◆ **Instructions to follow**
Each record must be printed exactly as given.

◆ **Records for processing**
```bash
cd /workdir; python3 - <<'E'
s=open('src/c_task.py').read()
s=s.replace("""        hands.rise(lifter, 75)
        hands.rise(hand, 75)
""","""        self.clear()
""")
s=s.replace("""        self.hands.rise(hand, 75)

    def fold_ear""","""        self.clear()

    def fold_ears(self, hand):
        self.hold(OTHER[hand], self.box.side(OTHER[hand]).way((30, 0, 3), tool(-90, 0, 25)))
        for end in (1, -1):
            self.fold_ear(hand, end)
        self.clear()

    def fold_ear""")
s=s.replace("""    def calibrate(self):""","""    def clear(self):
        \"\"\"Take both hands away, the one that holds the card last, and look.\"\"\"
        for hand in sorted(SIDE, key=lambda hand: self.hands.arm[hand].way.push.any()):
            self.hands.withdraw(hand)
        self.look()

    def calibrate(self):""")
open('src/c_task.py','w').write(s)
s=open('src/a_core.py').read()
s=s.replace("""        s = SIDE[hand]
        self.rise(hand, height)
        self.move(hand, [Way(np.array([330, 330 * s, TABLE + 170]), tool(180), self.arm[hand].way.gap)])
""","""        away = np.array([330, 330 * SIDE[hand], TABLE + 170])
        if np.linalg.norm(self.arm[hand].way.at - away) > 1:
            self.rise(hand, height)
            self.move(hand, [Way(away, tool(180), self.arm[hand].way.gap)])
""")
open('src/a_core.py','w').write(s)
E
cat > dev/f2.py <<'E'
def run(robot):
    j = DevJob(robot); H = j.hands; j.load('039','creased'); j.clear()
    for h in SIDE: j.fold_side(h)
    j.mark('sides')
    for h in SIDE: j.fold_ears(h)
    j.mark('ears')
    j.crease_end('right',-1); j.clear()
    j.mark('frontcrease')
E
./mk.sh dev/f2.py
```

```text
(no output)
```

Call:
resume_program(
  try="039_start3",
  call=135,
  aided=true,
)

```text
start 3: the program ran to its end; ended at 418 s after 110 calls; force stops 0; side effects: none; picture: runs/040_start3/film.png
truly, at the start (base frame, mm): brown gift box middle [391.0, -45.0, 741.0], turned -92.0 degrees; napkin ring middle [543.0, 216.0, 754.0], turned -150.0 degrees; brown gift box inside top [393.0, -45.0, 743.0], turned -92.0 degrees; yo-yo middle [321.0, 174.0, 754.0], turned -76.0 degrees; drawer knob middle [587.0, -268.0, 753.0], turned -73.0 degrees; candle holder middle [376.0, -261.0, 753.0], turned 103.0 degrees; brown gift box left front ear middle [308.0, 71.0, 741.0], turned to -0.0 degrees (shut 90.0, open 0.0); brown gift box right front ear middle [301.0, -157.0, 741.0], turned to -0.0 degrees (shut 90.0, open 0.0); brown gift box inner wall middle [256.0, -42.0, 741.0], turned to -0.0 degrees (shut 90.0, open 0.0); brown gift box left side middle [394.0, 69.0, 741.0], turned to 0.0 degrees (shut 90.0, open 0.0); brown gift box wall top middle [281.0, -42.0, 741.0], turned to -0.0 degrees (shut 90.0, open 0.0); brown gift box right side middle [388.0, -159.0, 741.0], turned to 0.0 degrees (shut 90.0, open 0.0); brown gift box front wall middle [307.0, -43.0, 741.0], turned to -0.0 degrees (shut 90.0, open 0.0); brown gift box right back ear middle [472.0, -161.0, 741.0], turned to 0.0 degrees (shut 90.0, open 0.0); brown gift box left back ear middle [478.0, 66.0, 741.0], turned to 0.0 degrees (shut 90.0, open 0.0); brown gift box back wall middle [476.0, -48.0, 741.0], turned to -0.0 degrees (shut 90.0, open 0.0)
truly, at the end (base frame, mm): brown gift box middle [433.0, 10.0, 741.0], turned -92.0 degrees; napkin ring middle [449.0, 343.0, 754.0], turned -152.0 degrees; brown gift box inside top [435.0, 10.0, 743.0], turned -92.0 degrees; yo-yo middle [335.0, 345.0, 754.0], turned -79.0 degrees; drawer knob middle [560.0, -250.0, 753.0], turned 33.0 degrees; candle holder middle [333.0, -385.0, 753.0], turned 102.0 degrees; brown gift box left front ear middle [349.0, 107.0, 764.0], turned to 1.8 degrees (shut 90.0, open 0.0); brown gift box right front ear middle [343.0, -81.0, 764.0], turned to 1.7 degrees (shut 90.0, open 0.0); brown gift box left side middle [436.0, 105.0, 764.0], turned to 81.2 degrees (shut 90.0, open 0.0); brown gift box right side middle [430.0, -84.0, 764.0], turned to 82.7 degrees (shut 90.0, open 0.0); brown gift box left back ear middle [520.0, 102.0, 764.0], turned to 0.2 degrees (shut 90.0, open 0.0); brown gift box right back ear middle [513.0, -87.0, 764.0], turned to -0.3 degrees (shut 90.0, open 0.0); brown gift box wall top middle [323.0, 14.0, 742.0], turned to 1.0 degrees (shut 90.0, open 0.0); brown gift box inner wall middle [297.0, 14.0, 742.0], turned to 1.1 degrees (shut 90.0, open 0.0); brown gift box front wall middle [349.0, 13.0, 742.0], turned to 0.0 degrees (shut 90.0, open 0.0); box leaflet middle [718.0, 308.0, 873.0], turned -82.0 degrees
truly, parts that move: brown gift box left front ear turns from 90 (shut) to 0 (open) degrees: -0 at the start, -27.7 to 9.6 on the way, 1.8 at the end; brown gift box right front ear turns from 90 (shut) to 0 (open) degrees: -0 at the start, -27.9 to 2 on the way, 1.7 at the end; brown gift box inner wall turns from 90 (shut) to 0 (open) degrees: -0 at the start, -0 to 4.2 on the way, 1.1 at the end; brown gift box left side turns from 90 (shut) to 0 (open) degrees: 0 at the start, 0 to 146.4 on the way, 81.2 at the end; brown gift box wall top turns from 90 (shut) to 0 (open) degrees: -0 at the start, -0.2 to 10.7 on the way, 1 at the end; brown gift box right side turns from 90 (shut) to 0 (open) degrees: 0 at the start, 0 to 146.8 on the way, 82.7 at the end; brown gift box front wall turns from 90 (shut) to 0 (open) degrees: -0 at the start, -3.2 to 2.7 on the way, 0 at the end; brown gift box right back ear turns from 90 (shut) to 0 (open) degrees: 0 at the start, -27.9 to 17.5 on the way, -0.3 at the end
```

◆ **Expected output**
```bash
cd /workdir; python3 - <<'E'
s=open('src/c_task.py').read()
s=s.replace("""        hands.rise(lifter, 75)
        hands.rise(hand, 75)
""","""        self.clear()
""")
s=s.replace("""        self.hands.rise(hand, 75)

    def fold_ear""","""        self.clear()

    def fold_ears(self, hand):
        self.hold(OTHER[hand], self.box.side(OTHER[hand]).way((30, 0, 3), tool(-90, 0, 25)))
        for end in (1, -1):
            self.fold_ear(hand, end)
        self.clear()

    def fold_ear""")
s=s.replace("""    def calibrate(self):""","""    def clear(self):
        \"\"\"Take both hands away, the one that holds the card last, and look.\"\"\"
        for hand in sorted(SIDE, key=lambda hand: self.hands.arm[hand].way.push.any()):
            self.hands.withdraw(hand)
        self.look()

    def calibrate(self):""")
open('src/c_task.py','w').write(s)
s=open('src/a_core.py').read()
s=s.replace("""        s = SIDE[hand]
        self.rise(hand, height)
        self.move(hand, [Way(np.array([330, 330 * s, TABLE + 170]), tool(180), self.arm[hand].way.gap)])
""","""        away = np.array([330, 330 * SIDE[hand], TABLE + 170])
        if np.linalg.norm(self.arm[hand].way.at - away) > 1:
            self.rise(hand, height)
            self.move(hand, [Way(away, tool(180), self.arm[hand].way.gap)])
""")
open('src/a_core.py','w').write(s)
E
cat > dev/f2.py <<'E'
def run(robot):
    j = DevJob(robot); H = j.hands; j.load('039','creased'); j.clear()
    for h in SIDE: j.fold_side(h)
    j.mark('sides')
    for h in SIDE: j.fold_ears(h)
    j.mark('ears')
    j.crease_end('right',-1); j.clear()
    j.mark('frontcrease')
E
./mk.sh dev/f2.py
```

```text
(no output)
```

Call:
resume_program(
  try="039_start3",
  call=135,
  aided=true,
)

```text
start 3: the program ran to its end; ended at 418 s after 110 calls; force stops 0; side effects: none; picture: runs/040_start3/film.png
truly, at the start (base frame, mm): brown gift box middle [391.0, -45.0, 741.0], turned -92.0 degrees; napkin ring middle [543.0, 216.0, 754.0], turned -150.0 degrees; brown gift box inside top [393.0, -45.0, 743.0], turned -92.0 degrees; yo-yo middle [321.0, 174.0, 754.0], turned -76.0 degrees; drawer knob middle [587.0, -268.0, 753.0], turned -73.0 degrees; candle holder middle [376.0, -261.0, 753.0], turned 103.0 degrees; brown gift box left front ear middle [308.0, 71.0, 741.0], turned to -0.0 degrees (shut 90.0, open 0.0); brown gift box right front ear middle [301.0, -157.0, 741.0], turned to -0.0 degrees (shut 90.0, open 0.0); brown gift box inner wall middle [256.0, -42.0, 741.0], turned to -0.0 degrees (shut 90.0, open 0.0); brown gift box left side middle [394.0, 69.0, 741.0], turned to 0.0 degrees (shut 90.0, open 0.0); brown gift box wall top middle [281.0, -42.0, 741.0], turned to -0.0 degrees (shut 90.0, open 0.0); brown gift box right side middle [388.0, -159.0, 741.0], turned to 0.0 degrees (shut 90.0, open 0.0); brown gift box front wall middle [307.0, -43.0, 741.0], turned to -0.0 degrees (shut 90.0, open 0.0); brown gift box right back ear middle [472.0, -161.0, 741.0], turned to 0.0 degrees (shut 90.0, open 0.0); brown gift box left back ear middle [478.0, 66.0, 741.0], turned to 0.0 degrees (shut 90.0, open 0.0); brown gift box back wall middle [476.0, -48.0, 741.0], turned to -0.0 degrees (shut 90.0, open 0.0)
truly, at the end (base frame, mm): brown gift box middle [433.0, 10.0, 741.0], turned -92.0 degrees; napkin ring middle [449.0, 343.0, 754.0], turned -152.0 degrees; brown gift box inside top [435.0, 10.0, 743.0], turned -92.0 degrees; yo-yo middle [335.0, 345.0, 754.0], turned -79.0 degrees; drawer knob middle [560.0, -250.0, 753.0], turned 33.0 degrees; candle holder middle [333.0, -385.0, 753.0], turned 102.0 degrees; brown gift box left front ear middle [349.0, 107.0, 764.0], turned to 1.8 degrees (shut 90.0, open 0.0); brown gift box right front ear middle [343.0, -81.0, 764.0], turned to 1.7 degrees (shut 90.0, open 0.0); brown gift box left side middle [436.0, 105.0, 764.0], turned to 81.2 degrees (shut 90.0, open 0.0); brown gift box right side middle [430.0, -84.0, 764.0], turned to 82.7 degrees (shut 90.0, open 0.0); brown gift box left back ear middle [520.0, 102.0, 764.0], turned to 0.2 degrees (shut 90.0, open 0.0); brown gift box right back ear middle [513.0, -87.0, 764.0], turned to -0.3 degrees (shut 90.0, open 0.0); brown gift box wall top middle [323.0, 14.0, 742.0], turned to 1.0 degrees (shut 90.0, open 0.0); brown gift box inner wall middle [297.0, 14.0, 742.0], turned to 1.1 degrees (shut 90.0, open 0.0); brown gift box front wall middle [349.0, 13.0, 742.0], turned to 0.0 degrees (shut 90.0, open 0.0); box leaflet middle [718.0, 308.0, 873.0], turned -82.0 degrees
truly, parts that move: brown gift box left front ear turns from 90 (shut) to 0 (open) degrees: -0 at the start, -27.7 to 9.6 on the way, 1.8 at the end; brown gift box right front ear turns from 90 (shut) to 0 (open) degrees: -0 at the start, -27.9 to 2 on the way, 1.7 at the end; brown gift box inner wall turns from 90 (shut) to 0 (open) degrees: -0 at the start, -0 to 4.2 on the way, 1.1 at the end; brown gift box left side turns from 90 (shut) to 0 (open) degrees: 0 at the start, 0 to 146.4 on the way, 81.2 at the end; brown gift box wall top turns from 90 (shut) to 0 (open) degrees: -0 at the start, -0.2 to 10.7 on the way, 1 at the end; brown gift box right side turns from 90 (shut) to 0 (open) degrees: 0 at the start, 0 to 146.8 on the way, 82.7 at the end; brown gift box front wall turns from 90 (shut) to 0 (open) degrees: -0 at the start, -3.2 to 2.7 on the way, 0 at the end; brown gift box right back ear turns from 90 (shut) to 0 (open) degrees: 0 at the start, -27.9 to 17.5 on the way, -0.3 at the end
```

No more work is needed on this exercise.